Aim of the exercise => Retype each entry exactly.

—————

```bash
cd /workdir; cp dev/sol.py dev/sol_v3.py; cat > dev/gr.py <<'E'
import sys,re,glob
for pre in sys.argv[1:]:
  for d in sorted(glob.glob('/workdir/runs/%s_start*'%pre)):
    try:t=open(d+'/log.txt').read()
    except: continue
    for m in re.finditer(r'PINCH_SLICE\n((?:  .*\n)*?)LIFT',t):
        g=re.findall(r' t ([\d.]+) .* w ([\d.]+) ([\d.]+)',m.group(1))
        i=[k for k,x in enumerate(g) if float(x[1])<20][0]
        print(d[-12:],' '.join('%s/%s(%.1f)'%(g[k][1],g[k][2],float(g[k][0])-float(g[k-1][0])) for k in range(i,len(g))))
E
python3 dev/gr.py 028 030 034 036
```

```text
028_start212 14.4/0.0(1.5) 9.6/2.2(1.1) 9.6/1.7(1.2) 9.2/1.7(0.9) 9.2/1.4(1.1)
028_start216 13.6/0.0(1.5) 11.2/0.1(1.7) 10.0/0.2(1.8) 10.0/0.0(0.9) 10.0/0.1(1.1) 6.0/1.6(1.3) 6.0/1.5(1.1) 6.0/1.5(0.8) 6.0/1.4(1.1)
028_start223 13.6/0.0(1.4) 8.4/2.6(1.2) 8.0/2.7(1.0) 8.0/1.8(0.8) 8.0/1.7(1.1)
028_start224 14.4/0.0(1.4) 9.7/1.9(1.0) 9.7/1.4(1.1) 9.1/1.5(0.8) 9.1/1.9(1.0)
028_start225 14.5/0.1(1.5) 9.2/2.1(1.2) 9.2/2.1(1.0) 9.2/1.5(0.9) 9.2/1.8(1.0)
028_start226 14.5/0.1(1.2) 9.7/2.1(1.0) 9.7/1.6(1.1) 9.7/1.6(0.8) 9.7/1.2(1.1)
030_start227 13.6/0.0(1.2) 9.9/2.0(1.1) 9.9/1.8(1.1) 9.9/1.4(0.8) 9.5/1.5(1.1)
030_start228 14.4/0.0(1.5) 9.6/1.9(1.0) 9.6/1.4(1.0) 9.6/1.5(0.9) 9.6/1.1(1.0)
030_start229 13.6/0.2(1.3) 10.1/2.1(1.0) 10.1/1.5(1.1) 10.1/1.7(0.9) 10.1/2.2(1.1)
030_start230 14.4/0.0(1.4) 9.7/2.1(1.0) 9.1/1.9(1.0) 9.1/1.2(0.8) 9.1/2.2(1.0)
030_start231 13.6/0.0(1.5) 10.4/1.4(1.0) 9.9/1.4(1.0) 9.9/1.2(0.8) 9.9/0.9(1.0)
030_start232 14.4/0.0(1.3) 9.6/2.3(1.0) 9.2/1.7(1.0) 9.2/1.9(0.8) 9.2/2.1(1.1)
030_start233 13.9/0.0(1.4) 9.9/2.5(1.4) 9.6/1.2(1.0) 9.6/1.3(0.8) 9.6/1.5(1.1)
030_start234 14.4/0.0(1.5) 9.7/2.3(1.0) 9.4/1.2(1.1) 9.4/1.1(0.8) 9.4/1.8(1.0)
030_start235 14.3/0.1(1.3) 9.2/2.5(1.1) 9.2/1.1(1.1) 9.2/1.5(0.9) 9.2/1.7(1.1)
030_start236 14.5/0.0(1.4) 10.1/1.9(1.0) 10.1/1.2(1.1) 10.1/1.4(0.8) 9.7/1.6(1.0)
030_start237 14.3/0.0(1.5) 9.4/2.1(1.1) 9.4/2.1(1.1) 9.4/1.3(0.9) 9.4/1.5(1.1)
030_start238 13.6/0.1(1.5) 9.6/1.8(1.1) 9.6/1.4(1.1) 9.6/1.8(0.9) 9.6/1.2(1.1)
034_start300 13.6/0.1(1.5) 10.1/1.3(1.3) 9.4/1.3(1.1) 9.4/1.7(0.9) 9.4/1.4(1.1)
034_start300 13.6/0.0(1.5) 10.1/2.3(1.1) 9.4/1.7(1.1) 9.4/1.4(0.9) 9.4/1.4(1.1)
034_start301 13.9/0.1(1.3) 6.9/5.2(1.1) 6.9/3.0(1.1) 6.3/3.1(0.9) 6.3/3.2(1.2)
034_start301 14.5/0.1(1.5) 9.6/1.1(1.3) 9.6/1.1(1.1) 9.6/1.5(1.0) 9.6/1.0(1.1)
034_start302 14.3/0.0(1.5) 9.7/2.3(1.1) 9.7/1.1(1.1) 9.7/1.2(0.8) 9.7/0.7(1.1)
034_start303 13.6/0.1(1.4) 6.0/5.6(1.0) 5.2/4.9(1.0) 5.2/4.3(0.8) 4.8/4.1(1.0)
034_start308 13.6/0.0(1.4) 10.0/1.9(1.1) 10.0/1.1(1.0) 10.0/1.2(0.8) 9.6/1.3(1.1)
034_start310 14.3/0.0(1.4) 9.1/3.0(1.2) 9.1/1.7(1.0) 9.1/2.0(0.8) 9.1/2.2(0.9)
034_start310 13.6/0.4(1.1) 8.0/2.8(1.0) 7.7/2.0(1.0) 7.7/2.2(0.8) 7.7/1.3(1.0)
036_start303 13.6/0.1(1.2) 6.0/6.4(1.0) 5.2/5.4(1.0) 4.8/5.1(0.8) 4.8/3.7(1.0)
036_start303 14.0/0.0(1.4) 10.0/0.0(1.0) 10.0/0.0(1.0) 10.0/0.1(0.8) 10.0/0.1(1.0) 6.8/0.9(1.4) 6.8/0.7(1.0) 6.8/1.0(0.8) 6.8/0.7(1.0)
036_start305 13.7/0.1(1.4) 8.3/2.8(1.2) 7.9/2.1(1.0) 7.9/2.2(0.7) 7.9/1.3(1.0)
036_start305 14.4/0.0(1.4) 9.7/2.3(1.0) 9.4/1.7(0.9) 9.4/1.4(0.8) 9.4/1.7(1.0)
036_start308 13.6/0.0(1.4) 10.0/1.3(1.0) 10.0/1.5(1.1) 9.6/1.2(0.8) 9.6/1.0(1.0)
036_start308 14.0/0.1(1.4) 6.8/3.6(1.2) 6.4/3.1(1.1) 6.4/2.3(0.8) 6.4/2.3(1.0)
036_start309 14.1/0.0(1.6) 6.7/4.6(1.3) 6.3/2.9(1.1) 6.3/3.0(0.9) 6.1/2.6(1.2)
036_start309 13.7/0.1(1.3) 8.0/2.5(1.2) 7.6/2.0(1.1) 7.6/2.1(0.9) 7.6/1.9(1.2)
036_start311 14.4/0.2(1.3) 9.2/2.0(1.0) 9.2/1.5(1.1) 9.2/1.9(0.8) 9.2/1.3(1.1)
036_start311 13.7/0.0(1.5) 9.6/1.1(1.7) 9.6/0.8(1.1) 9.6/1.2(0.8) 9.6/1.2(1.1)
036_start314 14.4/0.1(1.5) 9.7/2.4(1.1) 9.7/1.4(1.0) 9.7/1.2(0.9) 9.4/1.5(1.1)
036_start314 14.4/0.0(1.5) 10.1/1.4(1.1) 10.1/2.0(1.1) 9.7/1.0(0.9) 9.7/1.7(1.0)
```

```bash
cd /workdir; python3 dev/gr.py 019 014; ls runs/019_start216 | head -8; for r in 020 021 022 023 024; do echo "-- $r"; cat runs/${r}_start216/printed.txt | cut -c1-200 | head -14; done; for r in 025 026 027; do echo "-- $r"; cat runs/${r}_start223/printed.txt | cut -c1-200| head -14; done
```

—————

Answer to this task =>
```bash
cd /workdir; cp dev/sol.py dev/sol_v3.py; cat > dev/gr.py <<'E'
import sys,re,glob
for pre in sys.argv[1:]:
  for d in sorted(glob.glob('/workdir/runs/%s_start*'%pre)):
    try:t=open(d+'/log.txt').read()
    except: continue
    for m in re.finditer(r'PINCH_SLICE\n((?:  .*\n)*?)LIFT',t):
        g=re.findall(r' t ([\d.]+) .* w ([\d.]+) ([\d.]+)',m.group(1))
        i=[k for k,x in enumerate(g) if float(x[1])<20][0]
        print(d[-12:],' '.join('%s/%s(%.1f)'%(g[k][1],g[k][2],float(g[k][0])-float(g[k-1][0])) for k in range(i,len(g))))
E
python3 dev/gr.py 028 030 034 036
```

```text
028_start212 14.4/0.0(1.5) 9.6/2.2(1.1) 9.6/1.7(1.2) 9.2/1.7(0.9) 9.2/1.4(1.1)
028_start216 13.6/0.0(1.5) 11.2/0.1(1.7) 10.0/0.2(1.8) 10.0/0.0(0.9) 10.0/0.1(1.1) 6.0/1.6(1.3) 6.0/1.5(1.1) 6.0/1.5(0.8) 6.0/1.4(1.1)
028_start223 13.6/0.0(1.4) 8.4/2.6(1.2) 8.0/2.7(1.0) 8.0/1.8(0.8) 8.0/1.7(1.1)
028_start224 14.4/0.0(1.4) 9.7/1.9(1.0) 9.7/1.4(1.1) 9.1/1.5(0.8) 9.1/1.9(1.0)
028_start225 14.5/0.1(1.5) 9.2/2.1(1.2) 9.2/2.1(1.0) 9.2/1.5(0.9) 9.2/1.8(1.0)
028_start226 14.5/0.1(1.2) 9.7/2.1(1.0) 9.7/1.6(1.1) 9.7/1.6(0.8) 9.7/1.2(1.1)
030_start227 13.6/0.0(1.2) 9.9/2.0(1.1) 9.9/1.8(1.1) 9.9/1.4(0.8) 9.5/1.5(1.1)
030_start228 14.4/0.0(1.5) 9.6/1.9(1.0) 9.6/1.4(1.0) 9.6/1.5(0.9) 9.6/1.1(1.0)
030_start229 13.6/0.2(1.3) 10.1/2.1(1.0) 10.1/1.5(1.1) 10.1/1.7(0.9) 10.1/2.2(1.1)
030_start230 14.4/0.0(1.4) 9.7/2.1(1.0) 9.1/1.9(1.0) 9.1/1.2(0.8) 9.1/2.2(1.0)
030_start231 13.6/0.0(1.5) 10.4/1.4(1.0) 9.9/1.4(1.0) 9.9/1.2(0.8) 9.9/0.9(1.0)
030_start232 14.4/0.0(1.3) 9.6/2.3(1.0) 9.2/1.7(1.0) 9.2/1.9(0.8) 9.2/2.1(1.1)
030_start233 13.9/0.0(1.4) 9.9/2.5(1.4) 9.6/1.2(1.0) 9.6/1.3(0.8) 9.6/1.5(1.1)
030_start234 14.4/0.0(1.5) 9.7/2.3(1.0) 9.4/1.2(1.1) 9.4/1.1(0.8) 9.4/1.8(1.0)
030_start235 14.3/0.1(1.3) 9.2/2.5(1.1) 9.2/1.1(1.1) 9.2/1.5(0.9) 9.2/1.7(1.1)
030_start236 14.5/0.0(1.4) 10.1/1.9(1.0) 10.1/1.2(1.1) 10.1/1.4(0.8) 9.7/1.6(1.0)
030_start237 14.3/0.0(1.5) 9.4/2.1(1.1) 9.4/2.1(1.1) 9.4/1.3(0.9) 9.4/1.5(1.1)
030_start238 13.6/0.1(1.5) 9.6/1.8(1.1) 9.6/1.4(1.1) 9.6/1.8(0.9) 9.6/1.2(1.1)
034_start300 13.6/0.1(1.5) 10.1/1.3(1.3) 9.4/1.3(1.1) 9.4/1.7(0.9) 9.4/1.4(1.1)
034_start300 13.6/0.0(1.5) 10.1/2.3(1.1) 9.4/1.7(1.1) 9.4/1.4(0.9) 9.4/1.4(1.1)
034_start301 13.9/0.1(1.3) 6.9/5.2(1.1) 6.9/3.0(1.1) 6.3/3.1(0.9) 6.3/3.2(1.2)
034_start301 14.5/0.1(1.5) 9.6/1.1(1.3) 9.6/1.1(1.1) 9.6/1.5(1.0) 9.6/1.0(1.1)
034_start302 14.3/0.0(1.5) 9.7/2.3(1.1) 9.7/1.1(1.1) 9.7/1.2(0.8) 9.7/0.7(1.1)
034_start303 13.6/0.1(1.4) 6.0/5.6(1.0) 5.2/4.9(1.0) 5.2/4.3(0.8) 4.8/4.1(1.0)
034_start308 13.6/0.0(1.4) 10.0/1.9(1.1) 10.0/1.1(1.0) 10.0/1.2(0.8) 9.6/1.3(1.1)
034_start310 14.3/0.0(1.4) 9.1/3.0(1.2) 9.1/1.7(1.0) 9.1/2.0(0.8) 9.1/2.2(0.9)
034_start310 13.6/0.4(1.1) 8.0/2.8(1.0) 7.7/2.0(1.0) 7.7/2.2(0.8) 7.7/1.3(1.0)
036_start303 13.6/0.1(1.2) 6.0/6.4(1.0) 5.2/5.4(1.0) 4.8/5.1(0.8) 4.8/3.7(1.0)
036_start303 14.0/0.0(1.4) 10.0/0.0(1.0) 10.0/0.0(1.0) 10.0/0.1(0.8) 10.0/0.1(1.0) 6.8/0.9(1.4) 6.8/0.7(1.0) 6.8/1.0(0.8) 6.8/0.7(1.0)
036_start305 13.7/0.1(1.4) 8.3/2.8(1.2) 7.9/2.1(1.0) 7.9/2.2(0.7) 7.9/1.3(1.0)
036_start305 14.4/0.0(1.4) 9.7/2.3(1.0) 9.4/1.7(0.9) 9.4/1.4(0.8) 9.4/1.7(1.0)
036_start308 13.6/0.0(1.4) 10.0/1.3(1.0) 10.0/1.5(1.1) 9.6/1.2(0.8) 9.6/1.0(1.0)
036_start308 14.0/0.1(1.4) 6.8/3.6(1.2) 6.4/3.1(1.1) 6.4/2.3(0.8) 6.4/2.3(1.0)
036_start309 14.1/0.0(1.6) 6.7/4.6(1.3) 6.3/2.9(1.1) 6.3/3.0(0.9) 6.1/2.6(1.2)
036_start309 13.7/0.1(1.3) 8.0/2.5(1.2) 7.6/2.0(1.1) 7.6/2.1(0.9) 7.6/1.9(1.2)
036_start311 14.4/0.2(1.3) 9.2/2.0(1.0) 9.2/1.5(1.1) 9.2/1.9(0.8) 9.2/1.3(1.1)
036_start311 13.7/0.0(1.5) 9.6/1.1(1.7) 9.6/0.8(1.1) 9.6/1.2(0.8) 9.6/1.2(1.1)
036_start314 14.4/0.1(1.5) 9.7/2.4(1.1) 9.7/1.4(1.0) 9.7/1.2(0.9) 9.4/1.5(1.1)
036_start314 14.4/0.0(1.5) 10.1/1.4(1.1) 10.1/2.0(1.1) 9.7/1.0(0.9) 9.7/1.7(1.0)
```

```bash
cd /workdir; python3 dev/gr.py 019 014; ls runs/019_start216 | head -8; for r in 020 021 022 023 024; do echo "-- $r"; cat runs/${r}_start216/printed.txt | cut -c1-200 | head -14; done; for r in 025 026 027; do echo "-- $r"; cat runs/${r}_start223/printed.txt | cut -c1-200| head -14; done
```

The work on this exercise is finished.